Odessa-born Christine Shevchenko, a principal dancer with American Ballet Theater who will also dance Giselle in Washington, spent time at the conservatory last year. “It was a bit overwhelming,” she said, “but at the same time, as soon as I started rehearsals, I felt like I was pretty much at home. I had this feeling of happiness that I was there with these people from my country who are like me, standing with them.
And then there were the children. Several of the dancers had arrived in The Hague with children who played in the hallways while their parents rehearsed. Matvei, then 7, the son of Volodymyr Tkachenko, who gives company lessons a few times a week, seemed to be everywhere at once, including at rehearsals and on stage with the dancers.
Now Matvei and the other children go to school in The Hague. “He goes to school, then after school we play football, do homework and spend time together,” Tkachenko said. “I think he’s happy.”

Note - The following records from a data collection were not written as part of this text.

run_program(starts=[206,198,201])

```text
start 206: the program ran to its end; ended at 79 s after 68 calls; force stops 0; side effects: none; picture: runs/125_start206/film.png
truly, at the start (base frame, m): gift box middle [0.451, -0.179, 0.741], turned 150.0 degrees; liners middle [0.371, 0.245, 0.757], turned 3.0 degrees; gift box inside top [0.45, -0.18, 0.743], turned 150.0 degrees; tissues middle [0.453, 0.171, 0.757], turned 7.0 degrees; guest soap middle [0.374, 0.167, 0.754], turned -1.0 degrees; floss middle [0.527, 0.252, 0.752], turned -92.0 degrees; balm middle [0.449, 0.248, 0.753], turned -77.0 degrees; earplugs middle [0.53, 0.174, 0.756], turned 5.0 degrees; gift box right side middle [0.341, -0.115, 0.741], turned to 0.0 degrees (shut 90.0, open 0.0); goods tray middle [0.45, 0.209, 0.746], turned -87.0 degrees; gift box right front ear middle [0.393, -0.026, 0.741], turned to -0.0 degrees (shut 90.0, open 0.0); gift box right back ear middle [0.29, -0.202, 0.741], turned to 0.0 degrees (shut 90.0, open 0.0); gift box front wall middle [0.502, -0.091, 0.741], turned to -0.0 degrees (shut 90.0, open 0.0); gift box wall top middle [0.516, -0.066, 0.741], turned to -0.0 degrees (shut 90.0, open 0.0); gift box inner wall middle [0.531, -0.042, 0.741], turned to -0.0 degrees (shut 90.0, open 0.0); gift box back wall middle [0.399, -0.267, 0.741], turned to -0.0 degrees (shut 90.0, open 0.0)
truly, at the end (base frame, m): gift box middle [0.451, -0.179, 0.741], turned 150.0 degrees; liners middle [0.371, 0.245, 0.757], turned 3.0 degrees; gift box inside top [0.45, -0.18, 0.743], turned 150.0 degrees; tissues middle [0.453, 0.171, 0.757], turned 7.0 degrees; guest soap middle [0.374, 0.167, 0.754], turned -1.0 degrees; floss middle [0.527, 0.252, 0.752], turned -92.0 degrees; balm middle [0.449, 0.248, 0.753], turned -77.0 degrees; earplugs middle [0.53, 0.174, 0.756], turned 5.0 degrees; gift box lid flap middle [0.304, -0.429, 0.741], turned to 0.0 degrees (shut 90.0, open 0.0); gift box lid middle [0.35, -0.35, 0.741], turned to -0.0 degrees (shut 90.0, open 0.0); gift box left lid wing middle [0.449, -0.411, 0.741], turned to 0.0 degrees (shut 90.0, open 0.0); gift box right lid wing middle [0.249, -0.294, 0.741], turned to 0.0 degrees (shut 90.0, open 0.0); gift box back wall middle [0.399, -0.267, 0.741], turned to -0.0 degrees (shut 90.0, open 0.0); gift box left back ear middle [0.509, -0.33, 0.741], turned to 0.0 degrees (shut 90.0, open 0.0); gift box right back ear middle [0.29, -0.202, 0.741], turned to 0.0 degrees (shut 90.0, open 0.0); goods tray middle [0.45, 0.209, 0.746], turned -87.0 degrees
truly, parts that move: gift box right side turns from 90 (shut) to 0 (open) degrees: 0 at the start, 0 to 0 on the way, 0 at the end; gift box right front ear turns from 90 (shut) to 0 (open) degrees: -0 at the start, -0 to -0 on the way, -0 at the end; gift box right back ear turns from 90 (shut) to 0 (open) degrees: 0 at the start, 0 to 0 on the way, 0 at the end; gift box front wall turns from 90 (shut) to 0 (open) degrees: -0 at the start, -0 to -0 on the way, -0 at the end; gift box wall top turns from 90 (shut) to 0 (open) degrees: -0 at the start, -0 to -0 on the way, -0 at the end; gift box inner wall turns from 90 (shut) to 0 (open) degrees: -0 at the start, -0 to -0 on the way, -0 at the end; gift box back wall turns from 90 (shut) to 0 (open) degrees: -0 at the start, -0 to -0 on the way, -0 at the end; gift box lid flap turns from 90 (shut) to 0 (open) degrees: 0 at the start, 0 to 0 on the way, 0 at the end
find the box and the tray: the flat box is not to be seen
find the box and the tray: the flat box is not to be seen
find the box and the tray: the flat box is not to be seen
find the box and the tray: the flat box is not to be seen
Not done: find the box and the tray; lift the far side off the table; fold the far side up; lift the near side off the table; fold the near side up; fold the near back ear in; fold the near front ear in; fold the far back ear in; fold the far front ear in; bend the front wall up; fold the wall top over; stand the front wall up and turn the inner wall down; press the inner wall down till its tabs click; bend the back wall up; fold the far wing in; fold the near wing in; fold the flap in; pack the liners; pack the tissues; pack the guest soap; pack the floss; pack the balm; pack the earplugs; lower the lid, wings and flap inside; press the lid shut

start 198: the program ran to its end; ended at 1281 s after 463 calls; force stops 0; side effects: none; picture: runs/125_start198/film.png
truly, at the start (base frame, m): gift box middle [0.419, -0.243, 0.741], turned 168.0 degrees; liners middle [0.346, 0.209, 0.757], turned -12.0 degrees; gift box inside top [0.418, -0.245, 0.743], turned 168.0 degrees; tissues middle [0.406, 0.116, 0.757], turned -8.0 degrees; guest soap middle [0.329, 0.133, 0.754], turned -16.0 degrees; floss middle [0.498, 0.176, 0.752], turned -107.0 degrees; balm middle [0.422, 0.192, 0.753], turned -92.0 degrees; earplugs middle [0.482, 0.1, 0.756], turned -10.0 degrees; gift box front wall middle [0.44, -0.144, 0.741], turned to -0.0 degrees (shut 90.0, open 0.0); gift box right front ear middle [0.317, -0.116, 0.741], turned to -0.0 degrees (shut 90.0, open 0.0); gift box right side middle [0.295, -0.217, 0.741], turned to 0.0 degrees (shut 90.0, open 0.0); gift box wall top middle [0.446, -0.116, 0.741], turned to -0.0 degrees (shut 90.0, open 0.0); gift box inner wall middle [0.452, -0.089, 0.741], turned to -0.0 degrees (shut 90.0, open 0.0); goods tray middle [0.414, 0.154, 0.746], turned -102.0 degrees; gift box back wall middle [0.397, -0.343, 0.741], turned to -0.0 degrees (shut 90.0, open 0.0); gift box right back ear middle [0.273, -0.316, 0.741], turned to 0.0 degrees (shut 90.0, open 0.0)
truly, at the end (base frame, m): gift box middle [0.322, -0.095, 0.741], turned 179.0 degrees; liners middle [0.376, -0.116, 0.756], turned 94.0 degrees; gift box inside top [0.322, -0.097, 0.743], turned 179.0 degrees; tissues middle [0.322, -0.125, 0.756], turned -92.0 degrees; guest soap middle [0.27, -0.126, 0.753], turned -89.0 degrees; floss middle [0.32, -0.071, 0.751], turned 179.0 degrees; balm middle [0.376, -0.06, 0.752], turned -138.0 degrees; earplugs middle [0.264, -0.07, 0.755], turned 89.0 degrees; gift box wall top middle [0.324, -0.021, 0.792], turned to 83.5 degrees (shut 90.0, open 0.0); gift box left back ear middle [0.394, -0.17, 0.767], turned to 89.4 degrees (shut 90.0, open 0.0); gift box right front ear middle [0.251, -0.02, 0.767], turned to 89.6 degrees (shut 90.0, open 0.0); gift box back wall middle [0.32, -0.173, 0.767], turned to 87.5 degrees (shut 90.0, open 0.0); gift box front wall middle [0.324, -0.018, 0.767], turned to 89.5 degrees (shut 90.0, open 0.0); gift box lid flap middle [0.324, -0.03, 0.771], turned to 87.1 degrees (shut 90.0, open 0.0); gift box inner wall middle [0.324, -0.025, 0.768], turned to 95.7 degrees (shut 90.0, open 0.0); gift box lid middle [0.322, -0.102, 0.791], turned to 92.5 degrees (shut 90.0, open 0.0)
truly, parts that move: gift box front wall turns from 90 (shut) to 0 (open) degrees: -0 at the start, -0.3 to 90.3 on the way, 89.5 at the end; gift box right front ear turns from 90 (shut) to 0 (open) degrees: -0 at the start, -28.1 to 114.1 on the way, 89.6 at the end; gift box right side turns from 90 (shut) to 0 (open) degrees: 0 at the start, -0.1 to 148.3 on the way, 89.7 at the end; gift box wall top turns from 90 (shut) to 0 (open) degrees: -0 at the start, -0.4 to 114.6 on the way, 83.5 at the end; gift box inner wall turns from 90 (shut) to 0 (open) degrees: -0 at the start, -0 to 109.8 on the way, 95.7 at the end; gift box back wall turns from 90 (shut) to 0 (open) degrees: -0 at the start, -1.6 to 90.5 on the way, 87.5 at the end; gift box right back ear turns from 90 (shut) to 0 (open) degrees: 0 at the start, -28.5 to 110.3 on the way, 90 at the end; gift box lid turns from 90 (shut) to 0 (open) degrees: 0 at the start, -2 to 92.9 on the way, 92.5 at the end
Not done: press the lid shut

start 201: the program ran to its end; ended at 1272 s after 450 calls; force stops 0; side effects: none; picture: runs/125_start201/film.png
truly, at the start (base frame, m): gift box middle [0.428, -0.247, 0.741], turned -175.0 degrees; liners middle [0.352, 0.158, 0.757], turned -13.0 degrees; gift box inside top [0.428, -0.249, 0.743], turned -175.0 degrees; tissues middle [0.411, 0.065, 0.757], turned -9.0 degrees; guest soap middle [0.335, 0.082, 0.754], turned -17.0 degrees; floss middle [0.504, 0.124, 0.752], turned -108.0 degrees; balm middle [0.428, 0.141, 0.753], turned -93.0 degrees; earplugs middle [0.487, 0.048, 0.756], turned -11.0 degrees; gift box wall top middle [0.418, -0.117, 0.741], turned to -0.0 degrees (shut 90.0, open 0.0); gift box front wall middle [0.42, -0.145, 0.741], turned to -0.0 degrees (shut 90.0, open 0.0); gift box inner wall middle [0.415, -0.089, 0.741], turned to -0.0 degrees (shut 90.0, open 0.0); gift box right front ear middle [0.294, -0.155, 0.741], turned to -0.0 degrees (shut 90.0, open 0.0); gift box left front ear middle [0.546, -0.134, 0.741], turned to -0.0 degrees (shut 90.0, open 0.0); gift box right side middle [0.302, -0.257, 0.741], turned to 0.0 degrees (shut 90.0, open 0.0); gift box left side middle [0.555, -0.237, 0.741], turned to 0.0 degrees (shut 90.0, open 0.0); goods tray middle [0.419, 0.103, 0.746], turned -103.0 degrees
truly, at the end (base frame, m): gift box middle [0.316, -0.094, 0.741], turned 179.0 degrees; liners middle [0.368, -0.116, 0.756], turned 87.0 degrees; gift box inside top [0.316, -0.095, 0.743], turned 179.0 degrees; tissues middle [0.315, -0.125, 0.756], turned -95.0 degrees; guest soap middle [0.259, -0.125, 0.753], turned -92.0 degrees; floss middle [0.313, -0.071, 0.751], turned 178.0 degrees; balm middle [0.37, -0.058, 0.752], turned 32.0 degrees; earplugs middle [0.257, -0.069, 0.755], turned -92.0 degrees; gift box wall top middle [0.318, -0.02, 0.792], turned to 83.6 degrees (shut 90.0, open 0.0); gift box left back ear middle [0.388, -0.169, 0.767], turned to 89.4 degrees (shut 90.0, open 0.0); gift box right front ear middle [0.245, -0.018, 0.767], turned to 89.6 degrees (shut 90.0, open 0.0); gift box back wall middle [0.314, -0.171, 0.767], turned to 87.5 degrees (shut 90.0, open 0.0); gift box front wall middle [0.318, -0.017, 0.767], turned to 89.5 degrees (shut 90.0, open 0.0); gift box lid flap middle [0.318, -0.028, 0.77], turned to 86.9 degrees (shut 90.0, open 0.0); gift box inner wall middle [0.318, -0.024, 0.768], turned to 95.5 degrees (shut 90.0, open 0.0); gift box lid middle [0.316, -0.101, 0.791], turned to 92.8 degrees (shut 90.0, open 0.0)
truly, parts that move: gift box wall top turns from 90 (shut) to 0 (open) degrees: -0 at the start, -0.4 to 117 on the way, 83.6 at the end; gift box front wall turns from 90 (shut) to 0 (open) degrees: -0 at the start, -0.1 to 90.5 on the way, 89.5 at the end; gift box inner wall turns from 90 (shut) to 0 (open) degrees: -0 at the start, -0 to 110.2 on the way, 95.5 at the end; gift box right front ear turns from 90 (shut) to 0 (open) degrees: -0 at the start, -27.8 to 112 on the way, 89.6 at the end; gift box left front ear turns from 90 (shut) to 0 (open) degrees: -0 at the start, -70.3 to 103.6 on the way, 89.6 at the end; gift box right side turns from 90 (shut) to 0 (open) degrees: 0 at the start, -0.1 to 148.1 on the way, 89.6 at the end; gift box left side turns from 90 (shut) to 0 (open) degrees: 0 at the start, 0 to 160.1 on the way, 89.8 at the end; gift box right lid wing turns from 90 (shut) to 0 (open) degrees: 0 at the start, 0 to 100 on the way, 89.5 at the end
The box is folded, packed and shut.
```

Like the others, Tkachenko expressed his gratitude that he and his son were safe, that they had been warmly welcomed by the people of The Hague, and that he was working. And like all of them, he worries about his relatives and friends back home, including his parents, whose home was destroyed by a missile last year but who refuse to leave.
When asked what his hopes were, Tkachenko replied: “I don’t think about tomorrow. I think of today.
Performances and tours, such as the shows in Washington, give meaning to the daily rituals of dancing life. “The world shouldn’t get used to this war,” Novikova said. “We must remind everyone in the world that we are a peaceful nation, that we have our culture and that we deserve the right to exist. Nobody deserves to be killed for that.”